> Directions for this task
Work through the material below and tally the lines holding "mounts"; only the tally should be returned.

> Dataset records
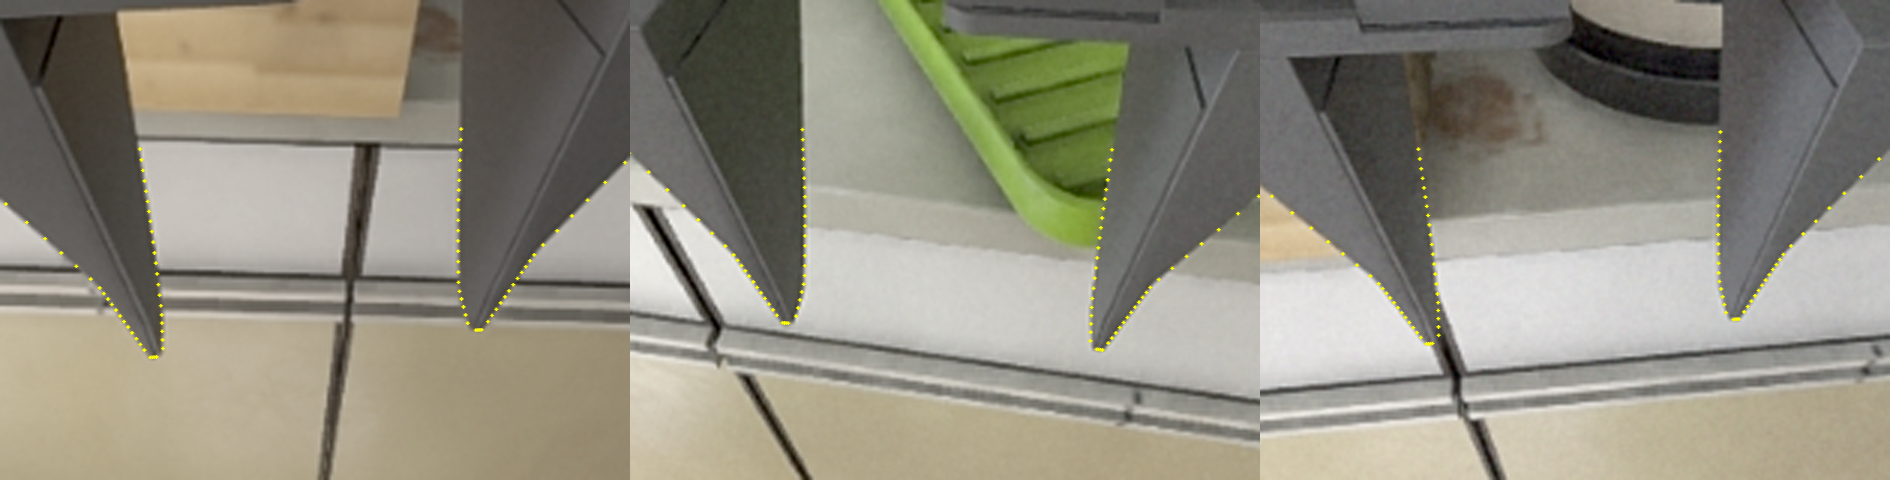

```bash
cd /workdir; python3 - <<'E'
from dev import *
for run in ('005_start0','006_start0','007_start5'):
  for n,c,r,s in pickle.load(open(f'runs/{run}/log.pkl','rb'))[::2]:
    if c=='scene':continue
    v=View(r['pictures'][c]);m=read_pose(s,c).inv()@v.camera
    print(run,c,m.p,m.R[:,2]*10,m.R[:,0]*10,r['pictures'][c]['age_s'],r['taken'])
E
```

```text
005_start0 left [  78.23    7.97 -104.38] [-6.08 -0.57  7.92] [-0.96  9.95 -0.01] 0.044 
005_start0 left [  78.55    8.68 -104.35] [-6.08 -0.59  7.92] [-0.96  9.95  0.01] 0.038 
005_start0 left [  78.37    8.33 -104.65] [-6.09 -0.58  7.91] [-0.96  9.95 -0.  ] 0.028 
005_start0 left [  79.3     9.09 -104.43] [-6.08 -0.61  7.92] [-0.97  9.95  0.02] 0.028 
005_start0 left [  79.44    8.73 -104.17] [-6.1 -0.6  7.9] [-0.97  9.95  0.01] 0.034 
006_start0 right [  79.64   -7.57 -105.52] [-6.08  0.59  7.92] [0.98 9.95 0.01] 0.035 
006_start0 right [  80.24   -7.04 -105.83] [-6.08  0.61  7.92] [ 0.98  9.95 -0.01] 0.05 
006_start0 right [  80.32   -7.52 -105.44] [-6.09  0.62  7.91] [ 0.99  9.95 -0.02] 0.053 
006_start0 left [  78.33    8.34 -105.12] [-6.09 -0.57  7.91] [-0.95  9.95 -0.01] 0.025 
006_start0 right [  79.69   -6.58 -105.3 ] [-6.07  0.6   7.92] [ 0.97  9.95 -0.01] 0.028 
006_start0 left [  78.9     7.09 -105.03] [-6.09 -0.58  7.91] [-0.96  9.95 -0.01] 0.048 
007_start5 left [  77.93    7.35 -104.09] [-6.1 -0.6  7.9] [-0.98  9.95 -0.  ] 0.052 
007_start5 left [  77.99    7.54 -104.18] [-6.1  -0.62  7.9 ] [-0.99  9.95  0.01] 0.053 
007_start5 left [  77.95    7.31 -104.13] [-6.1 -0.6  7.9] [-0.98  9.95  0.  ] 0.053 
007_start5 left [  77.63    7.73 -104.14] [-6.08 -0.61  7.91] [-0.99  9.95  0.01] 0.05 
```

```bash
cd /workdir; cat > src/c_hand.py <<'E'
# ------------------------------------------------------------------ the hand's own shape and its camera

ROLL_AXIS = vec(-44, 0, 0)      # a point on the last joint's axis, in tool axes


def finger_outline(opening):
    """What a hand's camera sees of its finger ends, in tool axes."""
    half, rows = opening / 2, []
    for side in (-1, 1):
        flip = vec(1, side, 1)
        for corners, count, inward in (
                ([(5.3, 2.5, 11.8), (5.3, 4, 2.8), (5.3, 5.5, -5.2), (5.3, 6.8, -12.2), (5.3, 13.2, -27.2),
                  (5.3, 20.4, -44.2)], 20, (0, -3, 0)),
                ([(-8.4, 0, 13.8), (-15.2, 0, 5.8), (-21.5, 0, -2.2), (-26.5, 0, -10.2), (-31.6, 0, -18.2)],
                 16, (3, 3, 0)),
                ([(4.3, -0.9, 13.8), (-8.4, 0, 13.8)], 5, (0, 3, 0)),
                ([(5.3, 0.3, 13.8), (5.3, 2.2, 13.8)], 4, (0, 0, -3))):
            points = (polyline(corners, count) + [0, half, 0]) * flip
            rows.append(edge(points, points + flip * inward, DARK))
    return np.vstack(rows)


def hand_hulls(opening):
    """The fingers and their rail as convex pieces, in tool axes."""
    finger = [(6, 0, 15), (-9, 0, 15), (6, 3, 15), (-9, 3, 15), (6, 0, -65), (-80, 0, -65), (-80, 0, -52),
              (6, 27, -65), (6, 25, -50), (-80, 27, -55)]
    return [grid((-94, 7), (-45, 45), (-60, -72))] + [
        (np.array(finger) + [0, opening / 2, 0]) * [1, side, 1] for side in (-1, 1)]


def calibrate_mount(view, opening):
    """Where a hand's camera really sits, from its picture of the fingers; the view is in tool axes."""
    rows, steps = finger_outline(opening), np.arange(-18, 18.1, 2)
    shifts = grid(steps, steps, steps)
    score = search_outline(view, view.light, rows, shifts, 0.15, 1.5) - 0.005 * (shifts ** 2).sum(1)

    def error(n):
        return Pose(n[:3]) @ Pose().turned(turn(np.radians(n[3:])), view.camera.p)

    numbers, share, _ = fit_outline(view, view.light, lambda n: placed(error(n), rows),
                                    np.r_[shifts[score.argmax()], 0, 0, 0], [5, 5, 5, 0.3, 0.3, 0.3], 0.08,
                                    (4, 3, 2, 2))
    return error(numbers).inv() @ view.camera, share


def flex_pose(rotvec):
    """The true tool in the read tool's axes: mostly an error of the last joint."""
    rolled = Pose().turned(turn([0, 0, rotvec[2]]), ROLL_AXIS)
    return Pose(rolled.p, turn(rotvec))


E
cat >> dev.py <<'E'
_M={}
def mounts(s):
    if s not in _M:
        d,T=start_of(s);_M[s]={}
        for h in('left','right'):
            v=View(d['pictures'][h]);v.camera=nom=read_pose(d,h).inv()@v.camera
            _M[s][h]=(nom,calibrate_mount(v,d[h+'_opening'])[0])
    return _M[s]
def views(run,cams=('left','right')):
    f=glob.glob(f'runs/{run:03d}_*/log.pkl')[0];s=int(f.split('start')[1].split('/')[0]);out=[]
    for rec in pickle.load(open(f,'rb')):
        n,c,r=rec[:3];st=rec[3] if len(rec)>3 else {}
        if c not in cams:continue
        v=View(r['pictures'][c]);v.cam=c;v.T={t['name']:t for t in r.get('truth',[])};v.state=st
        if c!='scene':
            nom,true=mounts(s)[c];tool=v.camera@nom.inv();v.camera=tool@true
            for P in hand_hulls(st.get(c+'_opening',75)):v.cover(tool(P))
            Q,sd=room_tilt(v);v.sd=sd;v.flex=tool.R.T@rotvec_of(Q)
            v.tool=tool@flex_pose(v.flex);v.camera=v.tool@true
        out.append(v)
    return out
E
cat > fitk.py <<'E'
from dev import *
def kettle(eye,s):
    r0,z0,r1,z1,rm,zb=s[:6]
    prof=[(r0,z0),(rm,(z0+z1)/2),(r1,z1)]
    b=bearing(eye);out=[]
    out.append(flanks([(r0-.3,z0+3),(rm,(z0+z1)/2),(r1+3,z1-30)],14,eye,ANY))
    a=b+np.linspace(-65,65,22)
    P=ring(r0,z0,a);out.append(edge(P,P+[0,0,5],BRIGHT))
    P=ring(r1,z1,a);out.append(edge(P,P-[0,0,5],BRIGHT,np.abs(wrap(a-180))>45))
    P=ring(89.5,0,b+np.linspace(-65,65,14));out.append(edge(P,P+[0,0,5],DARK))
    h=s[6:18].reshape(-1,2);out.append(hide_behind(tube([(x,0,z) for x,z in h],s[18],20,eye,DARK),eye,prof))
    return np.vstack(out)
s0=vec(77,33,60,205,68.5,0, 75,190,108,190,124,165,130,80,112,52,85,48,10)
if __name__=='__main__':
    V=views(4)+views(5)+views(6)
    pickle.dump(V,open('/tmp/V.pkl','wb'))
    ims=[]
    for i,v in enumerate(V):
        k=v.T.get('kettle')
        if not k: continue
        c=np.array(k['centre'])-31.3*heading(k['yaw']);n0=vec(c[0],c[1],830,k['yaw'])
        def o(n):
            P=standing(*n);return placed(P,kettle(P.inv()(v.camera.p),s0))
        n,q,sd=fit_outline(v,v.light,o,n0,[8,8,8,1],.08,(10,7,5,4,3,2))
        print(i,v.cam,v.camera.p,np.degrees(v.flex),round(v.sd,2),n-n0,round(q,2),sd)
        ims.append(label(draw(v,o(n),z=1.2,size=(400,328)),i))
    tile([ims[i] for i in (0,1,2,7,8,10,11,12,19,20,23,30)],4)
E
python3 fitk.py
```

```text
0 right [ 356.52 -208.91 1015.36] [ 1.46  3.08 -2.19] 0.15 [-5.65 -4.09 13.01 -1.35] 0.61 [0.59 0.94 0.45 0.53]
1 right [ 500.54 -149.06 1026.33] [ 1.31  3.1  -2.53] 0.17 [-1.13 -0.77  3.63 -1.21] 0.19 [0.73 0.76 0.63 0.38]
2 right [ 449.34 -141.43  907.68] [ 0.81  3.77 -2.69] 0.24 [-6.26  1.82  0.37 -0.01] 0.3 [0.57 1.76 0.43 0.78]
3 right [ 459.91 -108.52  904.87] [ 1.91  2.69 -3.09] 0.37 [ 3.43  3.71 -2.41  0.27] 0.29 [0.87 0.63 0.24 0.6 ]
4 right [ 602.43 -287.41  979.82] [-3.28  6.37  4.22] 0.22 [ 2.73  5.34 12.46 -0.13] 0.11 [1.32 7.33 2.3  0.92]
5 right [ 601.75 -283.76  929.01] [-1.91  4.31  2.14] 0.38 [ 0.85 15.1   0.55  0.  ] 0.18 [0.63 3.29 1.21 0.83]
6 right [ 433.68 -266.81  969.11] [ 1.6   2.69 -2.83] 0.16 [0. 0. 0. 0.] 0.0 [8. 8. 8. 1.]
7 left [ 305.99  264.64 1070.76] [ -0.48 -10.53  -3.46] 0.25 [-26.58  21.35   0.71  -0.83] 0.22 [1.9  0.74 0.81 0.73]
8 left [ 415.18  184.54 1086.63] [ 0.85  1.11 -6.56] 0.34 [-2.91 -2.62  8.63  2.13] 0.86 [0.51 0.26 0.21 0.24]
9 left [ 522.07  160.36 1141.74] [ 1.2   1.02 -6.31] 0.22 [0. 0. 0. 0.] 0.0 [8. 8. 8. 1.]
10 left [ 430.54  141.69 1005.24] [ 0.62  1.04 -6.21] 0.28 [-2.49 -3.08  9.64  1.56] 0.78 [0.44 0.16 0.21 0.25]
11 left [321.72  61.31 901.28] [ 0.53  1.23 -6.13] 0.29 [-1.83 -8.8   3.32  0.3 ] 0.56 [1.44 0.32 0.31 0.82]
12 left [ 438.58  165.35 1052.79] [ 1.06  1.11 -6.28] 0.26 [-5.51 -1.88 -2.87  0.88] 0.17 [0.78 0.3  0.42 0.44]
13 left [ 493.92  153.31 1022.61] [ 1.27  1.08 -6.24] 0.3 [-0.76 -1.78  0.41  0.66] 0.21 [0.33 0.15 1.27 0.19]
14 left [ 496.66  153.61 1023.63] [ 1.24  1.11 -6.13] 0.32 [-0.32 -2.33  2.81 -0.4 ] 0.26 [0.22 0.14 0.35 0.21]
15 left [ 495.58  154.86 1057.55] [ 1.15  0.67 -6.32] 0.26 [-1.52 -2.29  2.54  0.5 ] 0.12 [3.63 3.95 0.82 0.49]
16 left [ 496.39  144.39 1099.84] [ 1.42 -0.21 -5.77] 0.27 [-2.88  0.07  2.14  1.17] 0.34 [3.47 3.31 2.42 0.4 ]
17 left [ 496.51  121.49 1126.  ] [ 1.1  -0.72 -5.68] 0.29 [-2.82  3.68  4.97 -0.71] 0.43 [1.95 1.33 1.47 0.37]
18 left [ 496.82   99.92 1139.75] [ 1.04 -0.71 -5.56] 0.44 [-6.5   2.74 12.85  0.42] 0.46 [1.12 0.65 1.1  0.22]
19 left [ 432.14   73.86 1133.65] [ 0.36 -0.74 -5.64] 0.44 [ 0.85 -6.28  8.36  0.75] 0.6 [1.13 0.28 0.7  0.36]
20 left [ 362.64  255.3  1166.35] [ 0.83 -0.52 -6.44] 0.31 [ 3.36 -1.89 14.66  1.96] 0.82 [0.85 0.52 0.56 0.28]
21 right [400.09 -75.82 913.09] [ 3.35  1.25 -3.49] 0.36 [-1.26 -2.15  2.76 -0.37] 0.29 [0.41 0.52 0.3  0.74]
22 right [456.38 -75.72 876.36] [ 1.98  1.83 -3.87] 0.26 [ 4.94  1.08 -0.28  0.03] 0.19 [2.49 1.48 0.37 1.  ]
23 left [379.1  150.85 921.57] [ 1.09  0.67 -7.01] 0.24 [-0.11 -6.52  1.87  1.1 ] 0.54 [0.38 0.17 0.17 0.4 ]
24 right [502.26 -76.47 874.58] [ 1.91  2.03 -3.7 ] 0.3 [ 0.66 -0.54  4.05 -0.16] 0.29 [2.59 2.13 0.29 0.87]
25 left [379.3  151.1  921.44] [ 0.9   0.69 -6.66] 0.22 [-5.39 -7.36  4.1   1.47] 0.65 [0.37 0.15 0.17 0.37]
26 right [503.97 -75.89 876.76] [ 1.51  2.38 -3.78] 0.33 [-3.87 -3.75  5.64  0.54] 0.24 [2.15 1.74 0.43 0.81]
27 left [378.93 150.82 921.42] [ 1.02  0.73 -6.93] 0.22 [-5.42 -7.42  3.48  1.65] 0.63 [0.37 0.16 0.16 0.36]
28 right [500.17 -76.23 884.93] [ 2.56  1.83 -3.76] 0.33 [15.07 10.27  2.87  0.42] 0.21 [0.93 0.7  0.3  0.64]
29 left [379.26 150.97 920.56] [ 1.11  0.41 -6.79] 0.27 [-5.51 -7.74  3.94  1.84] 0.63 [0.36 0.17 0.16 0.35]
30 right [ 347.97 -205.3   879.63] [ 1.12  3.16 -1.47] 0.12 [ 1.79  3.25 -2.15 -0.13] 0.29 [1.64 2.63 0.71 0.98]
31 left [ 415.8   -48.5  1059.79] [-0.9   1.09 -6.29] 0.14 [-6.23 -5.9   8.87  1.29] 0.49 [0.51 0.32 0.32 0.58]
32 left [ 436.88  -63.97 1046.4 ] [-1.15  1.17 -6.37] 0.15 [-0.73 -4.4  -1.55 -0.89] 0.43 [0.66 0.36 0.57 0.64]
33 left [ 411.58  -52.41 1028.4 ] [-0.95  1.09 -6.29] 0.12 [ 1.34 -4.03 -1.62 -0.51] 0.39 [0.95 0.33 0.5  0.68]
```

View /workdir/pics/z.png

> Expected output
2